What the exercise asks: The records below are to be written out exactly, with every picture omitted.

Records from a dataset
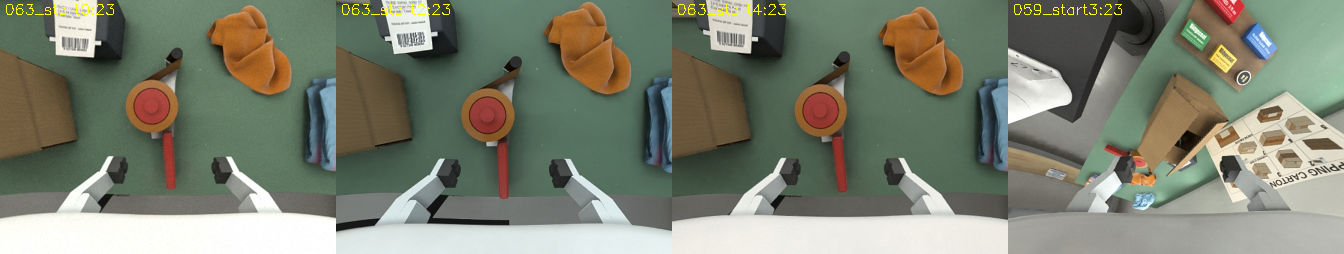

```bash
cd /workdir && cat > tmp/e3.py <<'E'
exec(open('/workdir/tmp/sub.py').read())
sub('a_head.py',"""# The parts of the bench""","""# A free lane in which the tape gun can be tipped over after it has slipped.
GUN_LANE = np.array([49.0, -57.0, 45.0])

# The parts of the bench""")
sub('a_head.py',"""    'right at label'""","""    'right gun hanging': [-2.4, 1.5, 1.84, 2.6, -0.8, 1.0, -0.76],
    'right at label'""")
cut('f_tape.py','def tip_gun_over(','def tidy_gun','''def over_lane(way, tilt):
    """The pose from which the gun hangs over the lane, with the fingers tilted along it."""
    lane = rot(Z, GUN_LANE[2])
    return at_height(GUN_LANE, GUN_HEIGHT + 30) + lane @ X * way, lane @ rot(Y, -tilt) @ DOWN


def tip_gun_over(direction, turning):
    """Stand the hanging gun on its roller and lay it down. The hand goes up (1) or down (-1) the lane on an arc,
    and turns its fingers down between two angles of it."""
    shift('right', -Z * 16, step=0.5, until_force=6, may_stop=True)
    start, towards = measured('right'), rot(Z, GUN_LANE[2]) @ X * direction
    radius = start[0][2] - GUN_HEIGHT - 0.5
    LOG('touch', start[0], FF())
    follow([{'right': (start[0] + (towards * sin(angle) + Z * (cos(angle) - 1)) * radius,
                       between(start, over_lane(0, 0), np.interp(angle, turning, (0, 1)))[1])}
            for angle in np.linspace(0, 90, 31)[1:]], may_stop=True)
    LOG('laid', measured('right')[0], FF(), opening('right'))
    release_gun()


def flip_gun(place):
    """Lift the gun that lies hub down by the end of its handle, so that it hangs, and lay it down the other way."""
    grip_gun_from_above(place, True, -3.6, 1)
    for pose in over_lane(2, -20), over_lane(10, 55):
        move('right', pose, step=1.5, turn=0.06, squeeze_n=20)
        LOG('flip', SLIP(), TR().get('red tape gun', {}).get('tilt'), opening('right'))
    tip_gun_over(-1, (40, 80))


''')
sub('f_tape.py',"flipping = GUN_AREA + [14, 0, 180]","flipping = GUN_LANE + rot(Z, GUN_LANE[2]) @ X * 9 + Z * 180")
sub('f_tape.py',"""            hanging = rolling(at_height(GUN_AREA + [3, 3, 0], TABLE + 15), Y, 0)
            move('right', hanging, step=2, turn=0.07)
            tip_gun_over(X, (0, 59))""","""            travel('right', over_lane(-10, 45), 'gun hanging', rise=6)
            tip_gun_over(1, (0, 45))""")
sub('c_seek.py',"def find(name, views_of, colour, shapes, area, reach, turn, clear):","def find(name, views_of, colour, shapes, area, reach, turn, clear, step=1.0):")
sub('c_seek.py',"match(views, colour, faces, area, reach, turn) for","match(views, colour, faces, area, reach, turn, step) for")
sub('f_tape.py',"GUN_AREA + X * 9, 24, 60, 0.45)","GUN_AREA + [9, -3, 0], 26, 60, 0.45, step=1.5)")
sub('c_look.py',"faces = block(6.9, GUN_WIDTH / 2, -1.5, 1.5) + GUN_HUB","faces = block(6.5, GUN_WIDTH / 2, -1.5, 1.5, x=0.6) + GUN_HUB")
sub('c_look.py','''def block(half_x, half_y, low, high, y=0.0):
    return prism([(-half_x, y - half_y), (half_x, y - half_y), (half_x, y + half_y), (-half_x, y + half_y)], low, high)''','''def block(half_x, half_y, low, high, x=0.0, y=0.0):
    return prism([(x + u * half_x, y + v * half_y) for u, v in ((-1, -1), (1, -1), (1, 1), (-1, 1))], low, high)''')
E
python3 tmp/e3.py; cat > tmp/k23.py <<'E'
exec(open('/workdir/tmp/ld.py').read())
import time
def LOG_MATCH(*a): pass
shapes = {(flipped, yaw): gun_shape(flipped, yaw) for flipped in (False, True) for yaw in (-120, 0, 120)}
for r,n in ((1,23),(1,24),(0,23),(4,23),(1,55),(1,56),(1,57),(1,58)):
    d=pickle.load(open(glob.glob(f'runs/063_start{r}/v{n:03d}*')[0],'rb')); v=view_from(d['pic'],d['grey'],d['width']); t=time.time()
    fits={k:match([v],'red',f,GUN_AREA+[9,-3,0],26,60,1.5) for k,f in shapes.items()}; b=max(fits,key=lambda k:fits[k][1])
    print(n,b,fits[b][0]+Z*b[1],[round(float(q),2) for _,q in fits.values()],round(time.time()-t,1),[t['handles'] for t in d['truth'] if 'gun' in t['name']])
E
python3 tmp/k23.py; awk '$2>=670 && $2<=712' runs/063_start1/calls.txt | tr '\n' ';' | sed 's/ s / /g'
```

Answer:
```bash
cd /workdir && cat > tmp/e3.py <<'E'
exec(open('/workdir/tmp/sub.py').read())
sub('a_head.py',"""# The parts of the bench""","""# A free lane in which the tape gun can be tipped over after it has slipped.
GUN_LANE = np.array([49.0, -57.0, 45.0])

# The parts of the bench""")
sub('a_head.py',"""    'right at label'""","""    'right gun hanging': [-2.4, 1.5, 1.84, 2.6, -0.8, 1.0, -0.76],
    'right at label'""")
cut('f_tape.py','def tip_gun_over(','def tidy_gun','''def over_lane(way, tilt):
    """The pose from which the gun hangs over the lane, with the fingers tilted along it."""
    lane = rot(Z, GUN_LANE[2])
    return at_height(GUN_LANE, GUN_HEIGHT + 30) + lane @ X * way, lane @ rot(Y, -tilt) @ DOWN


def tip_gun_over(direction, turning):
    """Stand the hanging gun on its roller and lay it down. The hand goes up (1) or down (-1) the lane on an arc,
    and turns its fingers down between two angles of it."""
    shift('right', -Z * 16, step=0.5, until_force=6, may_stop=True)
    start, towards = measured('right'), rot(Z, GUN_LANE[2]) @ X * direction
    radius = start[0][2] - GUN_HEIGHT - 0.5
    LOG('touch', start[0], FF())
    follow([{'right': (start[0] + (towards * sin(angle) + Z * (cos(angle) - 1)) * radius,
                       between(start, over_lane(0, 0), np.interp(angle, turning, (0, 1)))[1])}
            for angle in np.linspace(0, 90, 31)[1:]], may_stop=True)
    LOG('laid', measured('right')[0], FF(), opening('right'))
    release_gun()


def flip_gun(place):
    """Lift the gun that lies hub down by the end of its handle, so that it hangs, and lay it down the other way."""
    grip_gun_from_above(place, True, -3.6, 1)
    for pose in over_lane(2, -20), over_lane(10, 55):
        move('right', pose, step=1.5, turn=0.06, squeeze_n=20)
        LOG('flip', SLIP(), TR().get('red tape gun', {}).get('tilt'), opening('right'))
    tip_gun_over(-1, (40, 80))


''')
sub('f_tape.py',"flipping = GUN_AREA + [14, 0, 180]","flipping = GUN_LANE + rot(Z, GUN_LANE[2]) @ X * 9 + Z * 180")
sub('f_tape.py',"""            hanging = rolling(at_height(GUN_AREA + [3, 3, 0], TABLE + 15), Y, 0)
            move('right', hanging, step=2, turn=0.07)
            tip_gun_over(X, (0, 59))""","""            travel('right', over_lane(-10, 45), 'gun hanging', rise=6)
            tip_gun_over(1, (0, 45))""")
sub('c_seek.py',"def find(name, views_of, colour, shapes, area, reach, turn, clear):","def find(name, views_of, colour, shapes, area, reach, turn, clear, step=1.0):")
sub('c_seek.py',"match(views, colour, faces, area, reach, turn) for","match(views, colour, faces, area, reach, turn, step) for")
sub('f_tape.py',"GUN_AREA + X * 9, 24, 60, 0.45)","GUN_AREA + [9, -3, 0], 26, 60, 0.45, step=1.5)")
sub('c_look.py',"faces = block(6.9, GUN_WIDTH / 2, -1.5, 1.5) + GUN_HUB","faces = block(6.5, GUN_WIDTH / 2, -1.5, 1.5, x=0.6) + GUN_HUB")
sub('c_look.py','''def block(half_x, half_y, low, high, y=0.0):
    return prism([(-half_x, y - half_y), (half_x, y - half_y), (half_x, y + half_y), (-half_x, y + half_y)], low, high)''','''def block(half_x, half_y, low, high, x=0.0, y=0.0):
    return prism([(x + u * half_x, y + v * half_y) for u, v in ((-1, -1), (1, -1), (1, 1), (-1, 1))], low, high)''')
E
python3 tmp/e3.py; cat > tmp/k23.py <<'E'
exec(open('/workdir/tmp/ld.py').read())
import time
def LOG_MATCH(*a): pass
shapes = {(flipped, yaw): gun_shape(flipped, yaw) for flipped in (False, True) for yaw in (-120, 0, 120)}
for r,n in ((1,23),(1,24),(0,23),(4,23),(1,55),(1,56),(1,57),(1,58)):
    d=pickle.load(open(glob.glob(f'runs/063_start{r}/v{n:03d}*')[0],'rb')); v=view_from(d['pic'],d['grey'],d['width']); t=time.time()
    fits={k:match([v],'red',f,GUN_AREA+[9,-3,0],26,60,1.5) for k,f in shapes.items()}; b=max(fits,key=lambda k:fits[k][1])
    print(n,b,fits[b][0]+Z*b[1],[round(float(q),2) for _,q in fits.values()],round(time.time()-t,1),[t['handles'] for t in d['truth'] if 'gun' in t['name']])
E
python3 tmp/k23.py; awk '$2>=670 && $2<=712' runs/063_start1/calls.txt | tr '\n' ';' | sed 's/ s / /g'
```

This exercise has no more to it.